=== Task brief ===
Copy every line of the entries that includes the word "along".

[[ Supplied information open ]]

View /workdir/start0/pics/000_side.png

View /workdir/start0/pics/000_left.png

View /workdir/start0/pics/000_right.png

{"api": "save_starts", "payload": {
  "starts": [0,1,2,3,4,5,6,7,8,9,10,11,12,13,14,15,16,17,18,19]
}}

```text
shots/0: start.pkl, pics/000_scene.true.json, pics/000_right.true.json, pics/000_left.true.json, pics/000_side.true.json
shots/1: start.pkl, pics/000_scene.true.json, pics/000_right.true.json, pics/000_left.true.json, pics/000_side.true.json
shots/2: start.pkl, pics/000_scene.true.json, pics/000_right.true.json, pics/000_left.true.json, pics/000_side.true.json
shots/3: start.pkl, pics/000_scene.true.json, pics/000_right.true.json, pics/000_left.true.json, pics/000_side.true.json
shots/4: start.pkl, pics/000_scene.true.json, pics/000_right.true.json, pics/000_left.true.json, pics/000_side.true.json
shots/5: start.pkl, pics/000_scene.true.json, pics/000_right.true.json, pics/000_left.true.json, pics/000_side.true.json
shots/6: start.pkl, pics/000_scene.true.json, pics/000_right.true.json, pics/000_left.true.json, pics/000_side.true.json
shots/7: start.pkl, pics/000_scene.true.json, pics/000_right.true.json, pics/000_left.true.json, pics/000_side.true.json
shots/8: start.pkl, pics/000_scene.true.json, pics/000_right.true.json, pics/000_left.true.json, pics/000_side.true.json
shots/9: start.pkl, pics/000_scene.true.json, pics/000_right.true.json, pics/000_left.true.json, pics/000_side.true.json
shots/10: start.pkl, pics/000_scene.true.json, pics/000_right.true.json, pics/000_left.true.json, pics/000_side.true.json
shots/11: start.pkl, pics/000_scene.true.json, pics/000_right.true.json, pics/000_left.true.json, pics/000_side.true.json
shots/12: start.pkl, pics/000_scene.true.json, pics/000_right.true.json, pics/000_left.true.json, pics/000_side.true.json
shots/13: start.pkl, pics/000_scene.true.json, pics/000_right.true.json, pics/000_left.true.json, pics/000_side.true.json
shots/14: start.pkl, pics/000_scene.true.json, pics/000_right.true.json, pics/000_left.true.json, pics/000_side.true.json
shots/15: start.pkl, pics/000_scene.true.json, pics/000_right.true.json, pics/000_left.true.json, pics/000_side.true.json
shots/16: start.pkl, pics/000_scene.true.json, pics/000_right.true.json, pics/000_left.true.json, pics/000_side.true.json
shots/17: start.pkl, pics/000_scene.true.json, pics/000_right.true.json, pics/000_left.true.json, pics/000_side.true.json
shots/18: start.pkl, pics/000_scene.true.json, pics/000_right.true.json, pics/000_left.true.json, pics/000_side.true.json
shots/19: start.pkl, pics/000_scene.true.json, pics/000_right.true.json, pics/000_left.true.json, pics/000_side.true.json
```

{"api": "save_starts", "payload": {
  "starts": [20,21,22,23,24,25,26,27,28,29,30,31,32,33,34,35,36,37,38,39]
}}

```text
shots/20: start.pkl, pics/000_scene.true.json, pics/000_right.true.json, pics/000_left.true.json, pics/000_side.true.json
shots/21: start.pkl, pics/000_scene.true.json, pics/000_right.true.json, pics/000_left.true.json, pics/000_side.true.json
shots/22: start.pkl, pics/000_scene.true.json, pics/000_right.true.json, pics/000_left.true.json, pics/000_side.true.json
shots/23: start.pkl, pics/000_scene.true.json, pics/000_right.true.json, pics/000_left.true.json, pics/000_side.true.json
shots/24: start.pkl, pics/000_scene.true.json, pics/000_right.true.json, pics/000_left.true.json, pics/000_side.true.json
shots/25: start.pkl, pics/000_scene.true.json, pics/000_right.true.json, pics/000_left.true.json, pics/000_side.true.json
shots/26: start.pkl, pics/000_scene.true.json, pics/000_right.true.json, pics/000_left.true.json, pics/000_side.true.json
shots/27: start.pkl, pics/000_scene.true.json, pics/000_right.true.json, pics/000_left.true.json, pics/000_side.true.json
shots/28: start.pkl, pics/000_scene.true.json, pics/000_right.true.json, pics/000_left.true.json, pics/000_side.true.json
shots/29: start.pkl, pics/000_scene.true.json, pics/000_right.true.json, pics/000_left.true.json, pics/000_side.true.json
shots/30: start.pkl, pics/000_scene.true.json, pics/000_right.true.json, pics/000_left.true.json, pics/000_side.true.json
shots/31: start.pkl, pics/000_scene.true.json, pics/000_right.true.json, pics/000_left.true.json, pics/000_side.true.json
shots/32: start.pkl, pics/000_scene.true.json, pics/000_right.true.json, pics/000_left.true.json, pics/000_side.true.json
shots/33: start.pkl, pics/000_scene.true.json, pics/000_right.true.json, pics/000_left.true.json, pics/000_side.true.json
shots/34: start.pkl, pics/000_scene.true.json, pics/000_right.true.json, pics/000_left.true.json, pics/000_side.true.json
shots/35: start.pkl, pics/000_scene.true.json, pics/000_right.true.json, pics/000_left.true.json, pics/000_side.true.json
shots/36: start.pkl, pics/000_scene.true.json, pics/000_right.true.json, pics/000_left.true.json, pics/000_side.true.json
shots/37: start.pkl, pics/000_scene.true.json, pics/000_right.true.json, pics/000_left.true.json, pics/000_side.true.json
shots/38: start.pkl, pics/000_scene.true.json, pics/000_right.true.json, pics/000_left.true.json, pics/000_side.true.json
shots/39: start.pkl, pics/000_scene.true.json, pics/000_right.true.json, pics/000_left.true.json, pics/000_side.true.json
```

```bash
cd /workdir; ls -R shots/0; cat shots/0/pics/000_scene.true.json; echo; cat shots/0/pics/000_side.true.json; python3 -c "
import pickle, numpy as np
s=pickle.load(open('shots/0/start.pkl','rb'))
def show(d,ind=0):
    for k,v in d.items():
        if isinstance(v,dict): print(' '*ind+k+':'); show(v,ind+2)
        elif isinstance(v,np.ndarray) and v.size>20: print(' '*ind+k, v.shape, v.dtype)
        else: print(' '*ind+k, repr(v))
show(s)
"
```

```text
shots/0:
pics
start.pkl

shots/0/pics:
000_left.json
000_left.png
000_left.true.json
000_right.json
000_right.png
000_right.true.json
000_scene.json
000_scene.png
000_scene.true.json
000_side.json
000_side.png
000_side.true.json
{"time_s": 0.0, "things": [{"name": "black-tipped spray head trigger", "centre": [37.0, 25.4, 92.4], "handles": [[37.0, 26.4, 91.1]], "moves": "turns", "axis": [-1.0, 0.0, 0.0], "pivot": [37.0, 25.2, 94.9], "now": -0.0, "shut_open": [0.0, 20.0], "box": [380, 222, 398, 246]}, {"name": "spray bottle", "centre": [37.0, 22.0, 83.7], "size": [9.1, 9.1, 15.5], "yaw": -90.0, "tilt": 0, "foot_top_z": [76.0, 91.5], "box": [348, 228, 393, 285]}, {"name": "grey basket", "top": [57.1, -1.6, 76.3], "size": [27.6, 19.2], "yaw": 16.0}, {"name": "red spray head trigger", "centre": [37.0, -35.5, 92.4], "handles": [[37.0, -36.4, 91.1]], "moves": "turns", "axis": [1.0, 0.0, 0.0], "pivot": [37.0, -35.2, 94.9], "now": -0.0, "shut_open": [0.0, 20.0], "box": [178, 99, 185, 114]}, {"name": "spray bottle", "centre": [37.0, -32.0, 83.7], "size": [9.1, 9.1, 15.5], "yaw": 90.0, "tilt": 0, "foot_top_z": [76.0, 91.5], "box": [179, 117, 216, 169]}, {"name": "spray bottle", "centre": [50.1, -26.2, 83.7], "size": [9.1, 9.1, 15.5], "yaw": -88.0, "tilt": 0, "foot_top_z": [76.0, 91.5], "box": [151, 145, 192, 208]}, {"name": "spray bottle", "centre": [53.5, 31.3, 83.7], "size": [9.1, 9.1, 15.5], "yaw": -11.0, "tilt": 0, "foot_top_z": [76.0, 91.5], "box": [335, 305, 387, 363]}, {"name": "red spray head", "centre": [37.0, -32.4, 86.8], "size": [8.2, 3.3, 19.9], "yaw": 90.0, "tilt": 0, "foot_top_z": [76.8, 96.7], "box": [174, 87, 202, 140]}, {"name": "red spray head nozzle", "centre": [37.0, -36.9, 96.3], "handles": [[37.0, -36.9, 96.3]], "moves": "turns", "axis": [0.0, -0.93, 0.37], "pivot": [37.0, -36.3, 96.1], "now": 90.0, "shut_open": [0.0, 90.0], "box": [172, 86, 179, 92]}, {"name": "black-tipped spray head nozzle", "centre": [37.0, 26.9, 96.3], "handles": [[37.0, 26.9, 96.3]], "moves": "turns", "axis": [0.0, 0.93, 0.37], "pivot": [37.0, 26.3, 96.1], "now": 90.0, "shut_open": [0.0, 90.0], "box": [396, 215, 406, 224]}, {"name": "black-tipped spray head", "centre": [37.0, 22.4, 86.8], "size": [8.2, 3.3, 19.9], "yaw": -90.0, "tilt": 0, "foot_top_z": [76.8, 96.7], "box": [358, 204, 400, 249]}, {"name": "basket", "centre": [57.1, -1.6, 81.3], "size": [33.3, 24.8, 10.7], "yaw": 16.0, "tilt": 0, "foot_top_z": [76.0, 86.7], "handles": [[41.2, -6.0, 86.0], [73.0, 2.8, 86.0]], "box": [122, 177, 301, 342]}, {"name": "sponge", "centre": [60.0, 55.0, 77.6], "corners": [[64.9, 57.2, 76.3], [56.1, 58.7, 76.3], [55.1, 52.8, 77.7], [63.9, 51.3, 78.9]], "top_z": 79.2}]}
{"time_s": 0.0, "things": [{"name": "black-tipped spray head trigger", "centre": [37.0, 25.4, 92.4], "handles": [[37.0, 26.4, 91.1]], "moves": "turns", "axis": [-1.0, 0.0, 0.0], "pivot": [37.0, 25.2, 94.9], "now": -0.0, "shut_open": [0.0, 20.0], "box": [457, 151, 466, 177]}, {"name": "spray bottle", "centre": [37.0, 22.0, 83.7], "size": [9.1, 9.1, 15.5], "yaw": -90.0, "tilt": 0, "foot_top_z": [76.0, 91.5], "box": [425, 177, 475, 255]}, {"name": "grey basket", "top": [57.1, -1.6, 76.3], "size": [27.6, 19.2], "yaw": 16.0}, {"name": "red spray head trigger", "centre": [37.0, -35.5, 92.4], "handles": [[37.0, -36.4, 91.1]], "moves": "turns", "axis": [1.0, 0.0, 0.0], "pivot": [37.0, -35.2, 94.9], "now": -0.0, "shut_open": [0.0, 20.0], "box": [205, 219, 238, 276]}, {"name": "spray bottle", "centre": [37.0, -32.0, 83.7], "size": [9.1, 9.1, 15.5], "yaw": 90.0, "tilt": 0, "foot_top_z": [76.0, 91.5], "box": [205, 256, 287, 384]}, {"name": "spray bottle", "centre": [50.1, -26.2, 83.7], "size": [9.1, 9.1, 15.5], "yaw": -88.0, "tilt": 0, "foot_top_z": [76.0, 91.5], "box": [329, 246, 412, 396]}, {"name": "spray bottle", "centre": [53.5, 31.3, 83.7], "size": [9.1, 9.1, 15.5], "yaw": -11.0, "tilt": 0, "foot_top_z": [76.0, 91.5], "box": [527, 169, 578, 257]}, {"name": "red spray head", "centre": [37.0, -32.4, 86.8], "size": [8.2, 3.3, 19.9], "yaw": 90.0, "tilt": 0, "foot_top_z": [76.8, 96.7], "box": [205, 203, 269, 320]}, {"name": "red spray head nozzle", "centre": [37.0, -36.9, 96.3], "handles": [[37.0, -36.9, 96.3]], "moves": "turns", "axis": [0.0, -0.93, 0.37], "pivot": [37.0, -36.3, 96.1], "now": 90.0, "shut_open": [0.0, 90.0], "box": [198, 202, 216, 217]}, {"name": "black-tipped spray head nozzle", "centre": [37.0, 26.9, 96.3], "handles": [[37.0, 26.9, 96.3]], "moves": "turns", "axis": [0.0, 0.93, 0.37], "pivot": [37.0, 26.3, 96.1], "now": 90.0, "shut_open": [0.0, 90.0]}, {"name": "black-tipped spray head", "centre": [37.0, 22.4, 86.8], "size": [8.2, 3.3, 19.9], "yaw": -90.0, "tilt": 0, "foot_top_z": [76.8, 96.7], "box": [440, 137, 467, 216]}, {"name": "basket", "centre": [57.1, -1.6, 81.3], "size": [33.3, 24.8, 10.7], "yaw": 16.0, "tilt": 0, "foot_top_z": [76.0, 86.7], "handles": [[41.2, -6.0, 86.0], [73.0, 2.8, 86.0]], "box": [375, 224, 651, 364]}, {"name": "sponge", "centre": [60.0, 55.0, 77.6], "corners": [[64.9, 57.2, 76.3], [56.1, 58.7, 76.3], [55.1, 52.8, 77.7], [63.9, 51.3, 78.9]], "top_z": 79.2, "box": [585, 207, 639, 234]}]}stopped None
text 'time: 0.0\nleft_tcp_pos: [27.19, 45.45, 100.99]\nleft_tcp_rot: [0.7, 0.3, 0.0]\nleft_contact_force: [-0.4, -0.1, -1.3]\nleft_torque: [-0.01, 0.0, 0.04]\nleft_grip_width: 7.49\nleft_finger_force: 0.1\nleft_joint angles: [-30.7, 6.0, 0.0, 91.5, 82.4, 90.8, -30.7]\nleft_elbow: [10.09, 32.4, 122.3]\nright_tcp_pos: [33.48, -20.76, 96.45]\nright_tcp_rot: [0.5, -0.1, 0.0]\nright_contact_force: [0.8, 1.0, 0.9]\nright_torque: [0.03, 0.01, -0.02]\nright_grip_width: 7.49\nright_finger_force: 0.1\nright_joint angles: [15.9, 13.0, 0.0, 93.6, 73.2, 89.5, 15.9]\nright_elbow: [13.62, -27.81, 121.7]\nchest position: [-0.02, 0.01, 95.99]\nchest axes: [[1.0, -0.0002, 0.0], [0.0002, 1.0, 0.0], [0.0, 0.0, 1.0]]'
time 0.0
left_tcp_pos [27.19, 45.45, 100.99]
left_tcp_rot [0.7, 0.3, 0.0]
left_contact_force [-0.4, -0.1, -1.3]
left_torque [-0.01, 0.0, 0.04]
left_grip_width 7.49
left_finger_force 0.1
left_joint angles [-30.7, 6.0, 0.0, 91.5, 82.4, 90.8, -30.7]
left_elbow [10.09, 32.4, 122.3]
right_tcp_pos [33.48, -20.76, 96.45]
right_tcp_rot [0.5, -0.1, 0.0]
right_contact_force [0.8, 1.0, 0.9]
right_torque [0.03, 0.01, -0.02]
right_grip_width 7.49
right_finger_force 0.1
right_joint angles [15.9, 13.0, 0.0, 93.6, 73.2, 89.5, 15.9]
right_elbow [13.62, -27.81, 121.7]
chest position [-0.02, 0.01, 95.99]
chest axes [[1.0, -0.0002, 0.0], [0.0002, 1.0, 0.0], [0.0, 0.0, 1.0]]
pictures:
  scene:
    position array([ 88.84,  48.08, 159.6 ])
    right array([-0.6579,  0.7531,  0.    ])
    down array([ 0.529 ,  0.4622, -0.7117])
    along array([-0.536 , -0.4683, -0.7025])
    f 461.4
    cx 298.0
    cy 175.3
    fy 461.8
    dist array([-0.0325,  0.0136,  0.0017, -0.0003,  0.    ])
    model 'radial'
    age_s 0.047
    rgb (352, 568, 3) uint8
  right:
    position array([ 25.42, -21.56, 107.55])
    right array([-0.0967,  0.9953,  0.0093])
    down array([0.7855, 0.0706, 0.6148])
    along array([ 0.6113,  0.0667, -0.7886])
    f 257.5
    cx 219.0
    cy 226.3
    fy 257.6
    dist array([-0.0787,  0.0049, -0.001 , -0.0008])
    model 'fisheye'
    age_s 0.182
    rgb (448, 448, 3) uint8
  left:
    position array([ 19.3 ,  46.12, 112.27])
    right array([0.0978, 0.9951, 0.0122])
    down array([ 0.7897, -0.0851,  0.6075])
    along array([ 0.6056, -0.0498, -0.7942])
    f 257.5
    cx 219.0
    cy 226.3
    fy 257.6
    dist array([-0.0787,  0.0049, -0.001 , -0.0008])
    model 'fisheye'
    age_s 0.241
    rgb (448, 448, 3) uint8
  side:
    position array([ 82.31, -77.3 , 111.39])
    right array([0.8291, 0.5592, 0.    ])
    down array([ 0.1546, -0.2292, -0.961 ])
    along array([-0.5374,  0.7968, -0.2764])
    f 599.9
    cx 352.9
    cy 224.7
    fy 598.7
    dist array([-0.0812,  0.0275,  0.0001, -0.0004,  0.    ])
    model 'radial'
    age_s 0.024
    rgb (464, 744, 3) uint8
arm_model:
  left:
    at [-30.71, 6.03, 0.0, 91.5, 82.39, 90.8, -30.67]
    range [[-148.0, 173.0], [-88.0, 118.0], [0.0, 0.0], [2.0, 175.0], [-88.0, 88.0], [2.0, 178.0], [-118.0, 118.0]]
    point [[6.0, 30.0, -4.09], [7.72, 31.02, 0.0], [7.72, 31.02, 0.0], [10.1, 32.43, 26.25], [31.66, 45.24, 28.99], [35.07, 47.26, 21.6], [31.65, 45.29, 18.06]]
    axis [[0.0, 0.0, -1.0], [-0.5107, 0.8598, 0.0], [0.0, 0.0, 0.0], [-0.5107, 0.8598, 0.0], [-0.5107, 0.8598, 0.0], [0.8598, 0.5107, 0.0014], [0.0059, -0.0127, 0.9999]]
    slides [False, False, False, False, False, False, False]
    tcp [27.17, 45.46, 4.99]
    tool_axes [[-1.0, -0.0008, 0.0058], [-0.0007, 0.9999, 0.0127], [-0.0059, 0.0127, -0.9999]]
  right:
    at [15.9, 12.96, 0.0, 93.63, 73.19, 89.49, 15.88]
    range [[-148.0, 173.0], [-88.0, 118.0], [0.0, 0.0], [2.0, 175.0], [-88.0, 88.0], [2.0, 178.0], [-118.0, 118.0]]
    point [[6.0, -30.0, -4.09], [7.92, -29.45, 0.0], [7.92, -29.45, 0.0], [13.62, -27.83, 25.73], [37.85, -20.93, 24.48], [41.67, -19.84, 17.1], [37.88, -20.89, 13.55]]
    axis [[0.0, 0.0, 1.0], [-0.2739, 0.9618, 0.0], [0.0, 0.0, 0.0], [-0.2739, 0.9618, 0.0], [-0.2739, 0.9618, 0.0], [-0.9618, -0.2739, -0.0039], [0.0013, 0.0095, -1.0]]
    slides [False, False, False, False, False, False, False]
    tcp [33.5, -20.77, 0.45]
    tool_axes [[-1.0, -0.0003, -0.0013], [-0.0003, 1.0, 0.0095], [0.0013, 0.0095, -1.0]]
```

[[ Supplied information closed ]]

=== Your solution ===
    along array([-0.536 , -0.4683, -0.7025])
    along array([ 0.6113,  0.0667, -0.7886])
    along array([ 0.6056, -0.0498, -0.7942])
    along array([-0.5374,  0.7968, -0.2764])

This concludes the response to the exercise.